There were 132 households, out of which 33.1% had children under the age of 18 living with them, 58.8% were married couples living together, 6.6% had a female householder with no husband present, and 32.4% were non-families. 29.4% of all households were made up of individuals, and 14.7% had someone living alone who was 65 years of age or older. The average household size was 2.48 and the average family size was 3.08.

In the town, the population was spread out, with 27.0% under the age of 18, 7.7% from 18 to 24, 27.6% from 25 to 44, 19.0% from 45 to 64, and 18.7% who were 65 years of age or older. The median age was 35 years. For every 100 females, there were 89.3 males. For every 100 females age 18 and over, there were 92.2 males.

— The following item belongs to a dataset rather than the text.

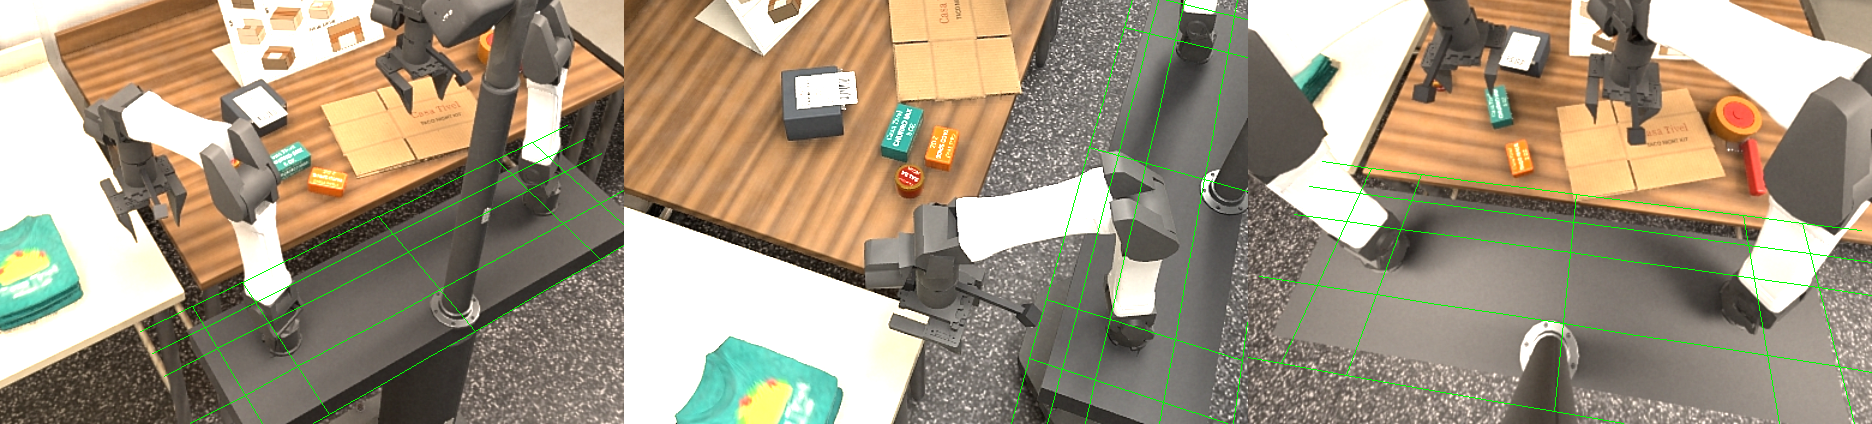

The median income for a household in the town was $23,958, and the median income for a family was $30,938. Males had a median income of $21,875 versus $14,545 for females. The per capita income for the town was $10,096. About 14.1% of families and 23.2% of the population were below the poverty line, including 34.2% of those under age 18 and 11.1% of those age 65 or over.

Historical population
| Census | Pop. | Note | %± |
| 1920 | 349 |  | — |
| 1930 | 292 |  | −16.3% |
| 1940 | 365 |  | 25.0% |
| 1950 | 259 |  | −29.0% |
| 1960 | 197 |  | −23.9% |
| 1970 | 269 |  | 36.5% |
| 1980 | 354 |  | 31.6% |
| 1990 | 363 |  | 2.5% |
| 2000 | 337 |  | −7.2% |
| 2010 | 291 |  | −13.6% |
| 2020 | 248 |  | −14.8% |
| 2025 (est.) | 249 | Increase | 0.4% |
U.S. Decennial Census

==Education==
Public education for elementary and secondary students is provided by Shirley School District, which includes Shirley Elementary School and Shirley High School.